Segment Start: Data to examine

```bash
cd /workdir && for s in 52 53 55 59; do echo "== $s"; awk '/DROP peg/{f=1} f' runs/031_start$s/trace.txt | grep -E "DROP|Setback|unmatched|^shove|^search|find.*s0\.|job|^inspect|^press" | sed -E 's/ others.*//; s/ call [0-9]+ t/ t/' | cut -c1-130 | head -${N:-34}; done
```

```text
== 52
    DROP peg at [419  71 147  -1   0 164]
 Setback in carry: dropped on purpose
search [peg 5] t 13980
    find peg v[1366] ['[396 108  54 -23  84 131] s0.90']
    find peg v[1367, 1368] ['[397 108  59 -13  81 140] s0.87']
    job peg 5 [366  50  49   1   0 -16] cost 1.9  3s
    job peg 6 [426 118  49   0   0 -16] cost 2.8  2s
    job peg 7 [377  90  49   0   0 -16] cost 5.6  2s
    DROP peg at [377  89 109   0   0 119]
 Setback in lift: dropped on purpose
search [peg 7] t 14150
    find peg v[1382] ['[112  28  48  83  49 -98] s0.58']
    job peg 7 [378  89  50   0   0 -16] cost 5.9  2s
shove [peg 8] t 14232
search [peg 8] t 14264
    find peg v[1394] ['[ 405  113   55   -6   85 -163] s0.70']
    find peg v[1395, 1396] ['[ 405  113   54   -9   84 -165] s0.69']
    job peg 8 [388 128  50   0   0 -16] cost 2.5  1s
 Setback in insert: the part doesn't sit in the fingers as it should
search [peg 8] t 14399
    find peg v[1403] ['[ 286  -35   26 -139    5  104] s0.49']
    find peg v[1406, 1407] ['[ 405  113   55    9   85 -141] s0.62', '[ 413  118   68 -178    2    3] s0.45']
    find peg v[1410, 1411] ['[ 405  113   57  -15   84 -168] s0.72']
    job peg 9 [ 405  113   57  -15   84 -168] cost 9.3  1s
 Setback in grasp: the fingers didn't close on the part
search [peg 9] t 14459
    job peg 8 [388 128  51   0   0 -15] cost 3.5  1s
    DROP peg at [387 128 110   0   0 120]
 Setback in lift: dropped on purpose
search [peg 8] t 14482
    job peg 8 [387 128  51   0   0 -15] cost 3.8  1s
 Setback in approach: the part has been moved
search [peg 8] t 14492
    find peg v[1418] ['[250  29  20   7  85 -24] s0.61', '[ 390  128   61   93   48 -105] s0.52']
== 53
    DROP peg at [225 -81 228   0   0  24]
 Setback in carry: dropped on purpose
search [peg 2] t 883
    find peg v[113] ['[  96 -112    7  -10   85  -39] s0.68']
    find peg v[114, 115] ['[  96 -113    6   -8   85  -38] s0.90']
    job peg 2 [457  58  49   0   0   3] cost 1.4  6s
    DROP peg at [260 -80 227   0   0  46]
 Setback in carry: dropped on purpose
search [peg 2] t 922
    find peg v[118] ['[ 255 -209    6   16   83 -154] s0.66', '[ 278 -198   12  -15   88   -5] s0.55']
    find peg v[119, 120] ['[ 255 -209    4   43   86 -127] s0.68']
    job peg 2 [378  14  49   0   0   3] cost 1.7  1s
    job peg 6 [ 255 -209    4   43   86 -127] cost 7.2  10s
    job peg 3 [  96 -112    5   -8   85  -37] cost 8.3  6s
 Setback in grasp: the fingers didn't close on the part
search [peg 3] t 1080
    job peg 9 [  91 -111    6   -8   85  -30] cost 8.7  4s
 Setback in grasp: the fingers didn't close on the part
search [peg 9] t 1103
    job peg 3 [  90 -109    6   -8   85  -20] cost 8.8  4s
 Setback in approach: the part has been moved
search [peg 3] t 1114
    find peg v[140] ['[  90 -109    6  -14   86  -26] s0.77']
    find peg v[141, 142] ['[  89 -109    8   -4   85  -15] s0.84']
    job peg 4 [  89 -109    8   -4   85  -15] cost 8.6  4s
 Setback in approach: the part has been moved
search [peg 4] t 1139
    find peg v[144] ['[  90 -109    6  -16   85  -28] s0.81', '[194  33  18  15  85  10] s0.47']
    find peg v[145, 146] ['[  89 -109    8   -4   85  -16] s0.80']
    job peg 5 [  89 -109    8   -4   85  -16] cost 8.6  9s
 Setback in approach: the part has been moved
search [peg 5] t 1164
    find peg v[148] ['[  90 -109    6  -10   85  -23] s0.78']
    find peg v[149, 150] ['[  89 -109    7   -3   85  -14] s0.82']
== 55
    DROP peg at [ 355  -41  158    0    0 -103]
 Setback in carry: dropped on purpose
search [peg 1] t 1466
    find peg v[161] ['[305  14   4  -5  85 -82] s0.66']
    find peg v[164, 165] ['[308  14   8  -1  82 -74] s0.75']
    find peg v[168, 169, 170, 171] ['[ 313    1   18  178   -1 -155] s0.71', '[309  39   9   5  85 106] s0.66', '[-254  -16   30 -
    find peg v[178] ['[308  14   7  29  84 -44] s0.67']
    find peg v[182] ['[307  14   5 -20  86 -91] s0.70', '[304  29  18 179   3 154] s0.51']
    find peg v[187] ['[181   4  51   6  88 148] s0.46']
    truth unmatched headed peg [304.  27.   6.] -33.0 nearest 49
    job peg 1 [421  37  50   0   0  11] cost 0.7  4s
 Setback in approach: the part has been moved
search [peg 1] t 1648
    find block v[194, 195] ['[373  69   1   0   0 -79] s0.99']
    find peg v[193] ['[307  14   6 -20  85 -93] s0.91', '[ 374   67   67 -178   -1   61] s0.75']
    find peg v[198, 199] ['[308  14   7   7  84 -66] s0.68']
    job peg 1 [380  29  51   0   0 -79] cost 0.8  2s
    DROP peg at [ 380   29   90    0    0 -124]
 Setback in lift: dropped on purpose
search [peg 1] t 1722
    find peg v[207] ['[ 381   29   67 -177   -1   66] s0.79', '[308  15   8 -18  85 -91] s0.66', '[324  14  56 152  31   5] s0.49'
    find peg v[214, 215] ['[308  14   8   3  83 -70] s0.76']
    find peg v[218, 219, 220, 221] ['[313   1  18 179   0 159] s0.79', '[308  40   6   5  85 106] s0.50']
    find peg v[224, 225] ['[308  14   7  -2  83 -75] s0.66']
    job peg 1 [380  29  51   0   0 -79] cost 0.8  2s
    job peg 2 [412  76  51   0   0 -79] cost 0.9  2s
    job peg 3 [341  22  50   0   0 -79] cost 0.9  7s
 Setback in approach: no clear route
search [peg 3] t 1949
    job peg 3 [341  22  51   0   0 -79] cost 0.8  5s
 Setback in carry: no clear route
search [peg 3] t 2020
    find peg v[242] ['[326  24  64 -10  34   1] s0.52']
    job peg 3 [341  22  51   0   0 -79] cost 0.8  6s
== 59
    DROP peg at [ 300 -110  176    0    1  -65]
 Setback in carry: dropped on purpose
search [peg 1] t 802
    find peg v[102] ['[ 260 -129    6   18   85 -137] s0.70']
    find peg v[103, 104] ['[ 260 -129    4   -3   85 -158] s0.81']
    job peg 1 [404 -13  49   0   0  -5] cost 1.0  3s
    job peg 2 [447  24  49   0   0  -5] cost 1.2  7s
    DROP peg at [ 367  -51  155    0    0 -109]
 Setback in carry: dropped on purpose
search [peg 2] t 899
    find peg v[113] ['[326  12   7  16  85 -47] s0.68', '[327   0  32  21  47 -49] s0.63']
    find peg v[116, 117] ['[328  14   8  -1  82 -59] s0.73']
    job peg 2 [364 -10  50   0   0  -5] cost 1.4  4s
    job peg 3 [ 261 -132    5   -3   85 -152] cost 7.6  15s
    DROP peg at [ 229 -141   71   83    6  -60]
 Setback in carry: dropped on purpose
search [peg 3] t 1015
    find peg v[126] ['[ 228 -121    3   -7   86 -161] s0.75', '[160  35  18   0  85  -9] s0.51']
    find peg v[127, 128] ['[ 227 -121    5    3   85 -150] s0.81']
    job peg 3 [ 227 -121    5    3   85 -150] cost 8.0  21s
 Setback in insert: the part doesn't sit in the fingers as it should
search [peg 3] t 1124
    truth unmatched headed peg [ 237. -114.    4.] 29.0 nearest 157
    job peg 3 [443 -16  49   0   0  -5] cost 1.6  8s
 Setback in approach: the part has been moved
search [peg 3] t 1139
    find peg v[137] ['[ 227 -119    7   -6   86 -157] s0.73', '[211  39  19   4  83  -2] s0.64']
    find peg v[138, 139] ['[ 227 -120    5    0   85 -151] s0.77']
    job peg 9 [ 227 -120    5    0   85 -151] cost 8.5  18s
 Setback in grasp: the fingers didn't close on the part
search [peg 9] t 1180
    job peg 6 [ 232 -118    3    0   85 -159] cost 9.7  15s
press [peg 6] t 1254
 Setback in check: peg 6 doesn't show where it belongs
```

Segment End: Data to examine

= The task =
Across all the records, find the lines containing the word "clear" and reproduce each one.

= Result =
 Setback in approach: no clear route
 Setback in carry: no clear route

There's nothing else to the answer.